Je veux faire une pergola, quelle autorisation ?
Si celle-ci fait moins de 20 m² d’emprise au sol, ce sera une déclaration préalable. Même non close, une construction génère de l’emprise au sol dès lors qu’elle est couverte. Si elle est entièrement close, elle sera assujettie à la taxe d’aménagement (voir la fiche B 21). Dans le cas où la pergola n’a pas d’élément permettant d’assurer le clos et couvert, il faudra néanmoins déposer une déclaration préalable pour modification de l’aspect extérieur de la façade. Et ce quel que soit la façade (sur l’arrière ou sur rue).

 

BON A SAVOIR :
La construction d’une annexe (garage, atelier, local technique…) est soumise à autorisation dès lors qu’elle va dépasser 5m² de surface de plancher ou d’emprise au sol. Il faudra donc respecter le règlement du PLU et plus particulièrement son article 9 qui détermine les droits à construire sur le terrain. Pour les piscines et pour savoir si vous devez déposer un permis ou une déclaration préalable : se référer aux fiches 7, 10 et 13 que vous trouverez sur ce site :   http://www.cauegironde.com/conseil-aux-particuliers/fiches-pratiques/les-autorisations-durbanisme/
Vous devez également respecter le règlement sanitaire départemental, suivant votre situation géographique les législations liées à l’environnement, protections patrimoniales, loi littoral…. Et le code civil.
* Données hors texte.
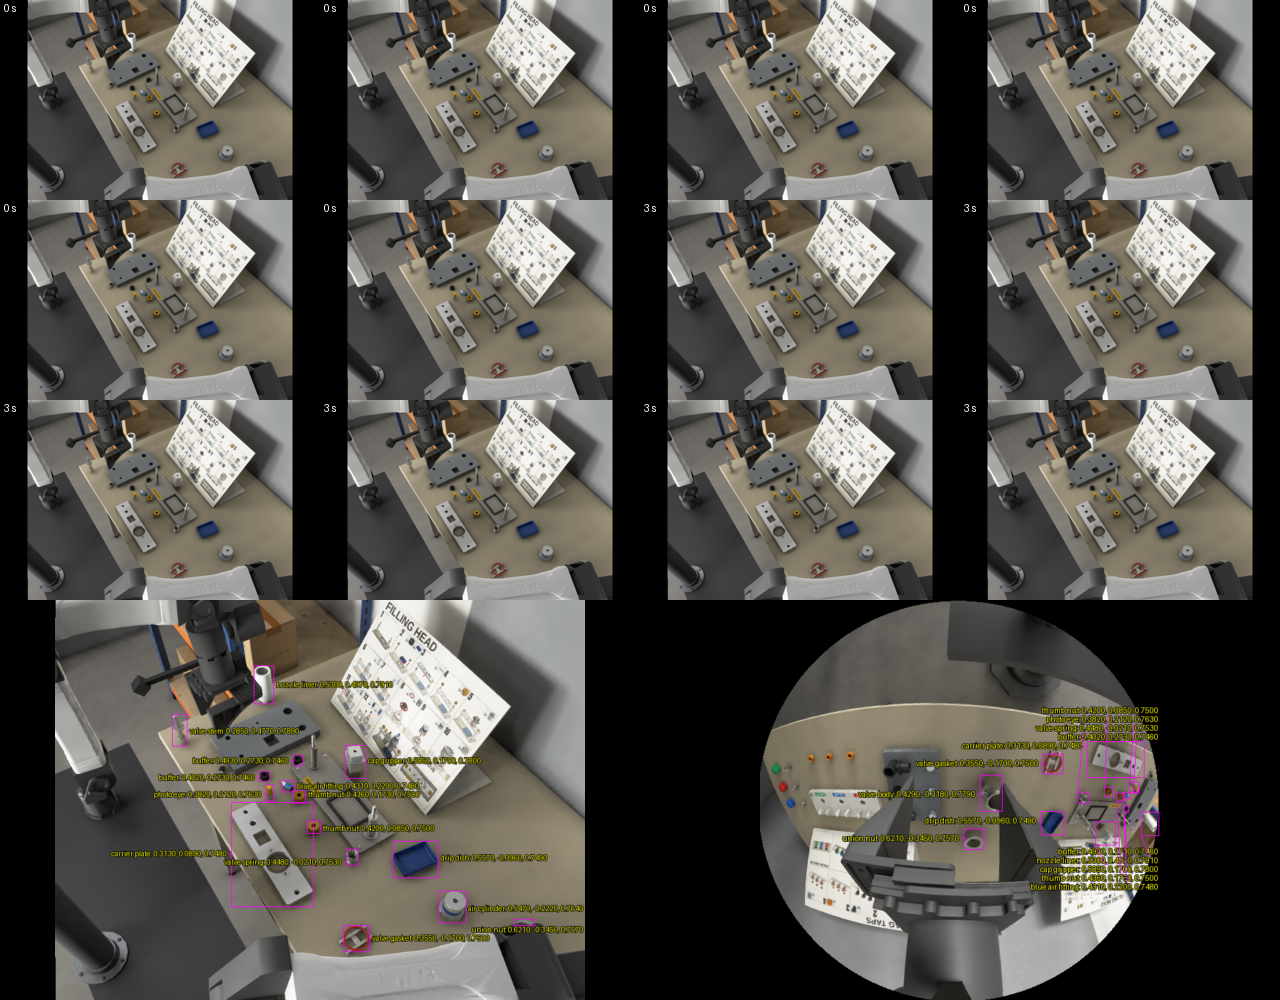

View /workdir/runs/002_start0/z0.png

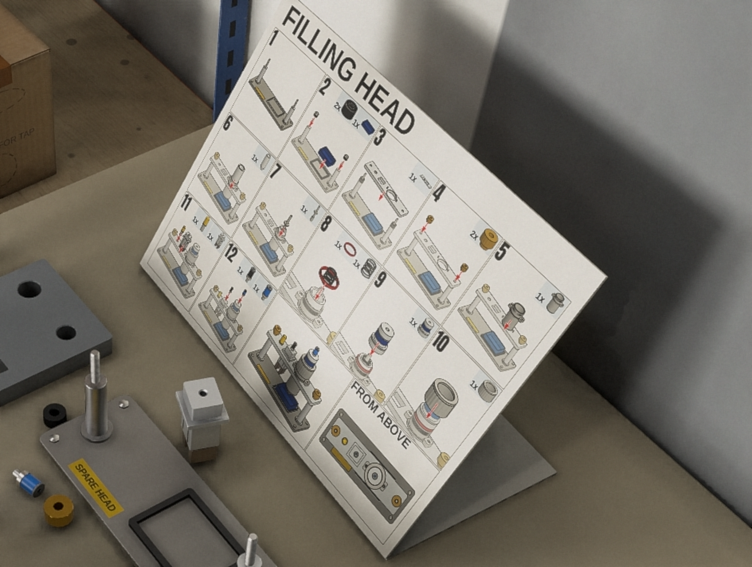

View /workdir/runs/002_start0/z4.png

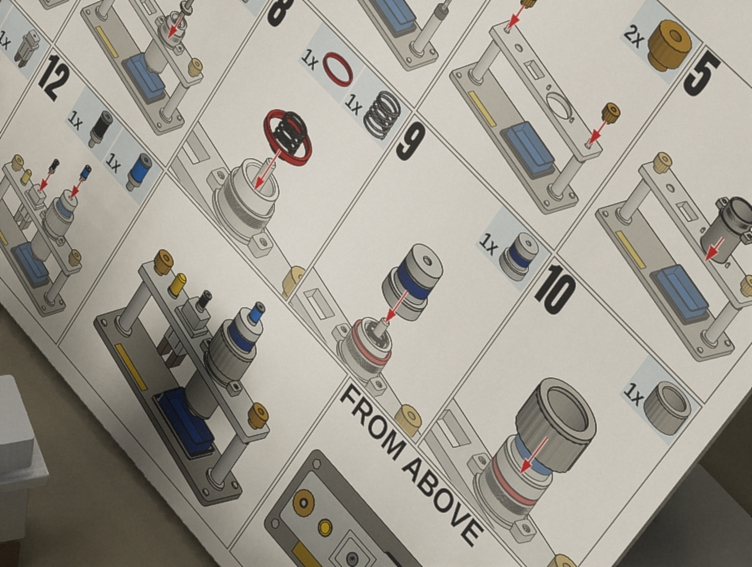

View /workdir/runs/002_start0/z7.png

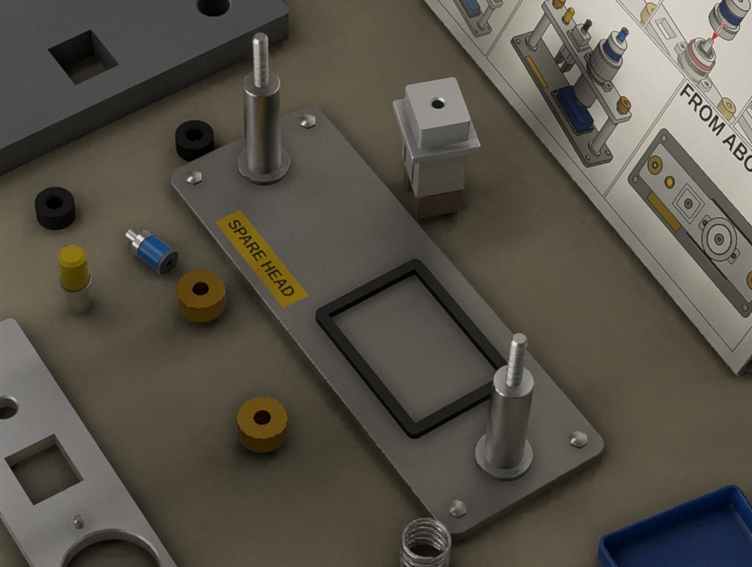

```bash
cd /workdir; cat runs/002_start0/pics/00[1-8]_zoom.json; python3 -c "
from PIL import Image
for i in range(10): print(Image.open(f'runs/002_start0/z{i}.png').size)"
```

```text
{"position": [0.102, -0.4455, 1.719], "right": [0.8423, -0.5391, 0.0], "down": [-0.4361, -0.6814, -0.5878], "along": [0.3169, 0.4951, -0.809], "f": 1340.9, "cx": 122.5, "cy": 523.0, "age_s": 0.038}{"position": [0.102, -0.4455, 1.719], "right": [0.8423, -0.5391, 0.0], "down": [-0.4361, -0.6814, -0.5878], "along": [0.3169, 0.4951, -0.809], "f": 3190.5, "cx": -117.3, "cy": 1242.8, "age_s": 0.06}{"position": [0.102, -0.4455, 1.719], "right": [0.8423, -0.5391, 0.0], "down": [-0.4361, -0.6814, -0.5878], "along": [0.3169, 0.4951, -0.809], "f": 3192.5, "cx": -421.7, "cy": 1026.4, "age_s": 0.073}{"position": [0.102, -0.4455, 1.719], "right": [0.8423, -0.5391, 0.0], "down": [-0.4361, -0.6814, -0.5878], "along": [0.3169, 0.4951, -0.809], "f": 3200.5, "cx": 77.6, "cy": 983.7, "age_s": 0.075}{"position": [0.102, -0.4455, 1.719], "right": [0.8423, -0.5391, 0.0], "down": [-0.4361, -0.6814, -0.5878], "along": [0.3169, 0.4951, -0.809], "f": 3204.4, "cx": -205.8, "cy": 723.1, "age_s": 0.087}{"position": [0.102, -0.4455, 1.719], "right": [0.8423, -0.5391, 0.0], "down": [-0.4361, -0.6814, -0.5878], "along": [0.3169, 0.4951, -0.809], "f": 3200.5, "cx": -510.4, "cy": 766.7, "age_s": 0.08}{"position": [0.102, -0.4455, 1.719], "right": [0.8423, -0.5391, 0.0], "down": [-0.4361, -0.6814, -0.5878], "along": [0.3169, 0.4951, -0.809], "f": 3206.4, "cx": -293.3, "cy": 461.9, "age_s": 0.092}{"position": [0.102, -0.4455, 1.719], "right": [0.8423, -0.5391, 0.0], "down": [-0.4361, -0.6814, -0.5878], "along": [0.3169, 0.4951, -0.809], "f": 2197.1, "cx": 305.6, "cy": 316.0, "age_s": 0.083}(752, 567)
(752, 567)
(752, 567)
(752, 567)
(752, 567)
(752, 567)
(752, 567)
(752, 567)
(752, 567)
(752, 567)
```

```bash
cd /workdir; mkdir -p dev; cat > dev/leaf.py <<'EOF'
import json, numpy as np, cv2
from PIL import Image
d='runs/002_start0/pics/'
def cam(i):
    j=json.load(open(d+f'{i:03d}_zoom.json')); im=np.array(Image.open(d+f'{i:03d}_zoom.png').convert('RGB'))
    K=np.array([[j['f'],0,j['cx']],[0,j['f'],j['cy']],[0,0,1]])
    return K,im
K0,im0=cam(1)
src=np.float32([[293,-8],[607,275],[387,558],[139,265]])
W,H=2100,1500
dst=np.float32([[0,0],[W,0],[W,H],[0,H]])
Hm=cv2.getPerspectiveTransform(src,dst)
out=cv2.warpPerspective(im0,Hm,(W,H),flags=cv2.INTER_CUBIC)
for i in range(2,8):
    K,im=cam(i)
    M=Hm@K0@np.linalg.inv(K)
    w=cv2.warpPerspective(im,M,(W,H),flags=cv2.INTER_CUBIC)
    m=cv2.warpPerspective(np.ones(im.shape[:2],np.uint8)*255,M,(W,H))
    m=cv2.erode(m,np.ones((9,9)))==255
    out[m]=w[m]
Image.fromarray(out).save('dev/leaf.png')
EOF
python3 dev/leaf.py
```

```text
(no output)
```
Le mobilier, les nains de jardins, les objets décoratifs ne sont soumis à aucune autorisation. Les terrasse de plain-pied ne sont soumises à aucune autorisation et ne sont pas constitutives d’emprise au sol.
Pour un barbecue, il faudra en plus des règles d’implantations prescrites par le PLU, faire attention aux éventuelles nuisances qui peuvent être générées par l’utilisation du barbecue (odeurs, fumées…) ; elles ne doivent pas procurer de trouble excessif de voisinage. Ceci-dit, la présence et l’utilisation normale d’un barbecue en zone urbaine ou péri urbaine, à l’heure du déjeuner ou du dîner ne sauraient être considérées comme un trouble excédant les inconvénients normaux de la vie en société, sauf à en démontrer un usage immodéré ou animé de l’intention de nuire. Or, tel n’est pas le cas en l’espèce et ce d’autant plus que les émanations de fumées sont par hypothèse, temporaires, ponctuelles et que les vents ne soufflent pas toujours dans la même direction. Pour la piscine qui va se retrouver trop près de la limite séparative et dont les installations techniques peuvent être source de nuisance, le voisin pourra évoquer les troubles de voisinage.
Enfin, aménager un bassin dans son jardin est aussi possible sans autorisation, de même pour les piscines non couvertes de moins de 10 m².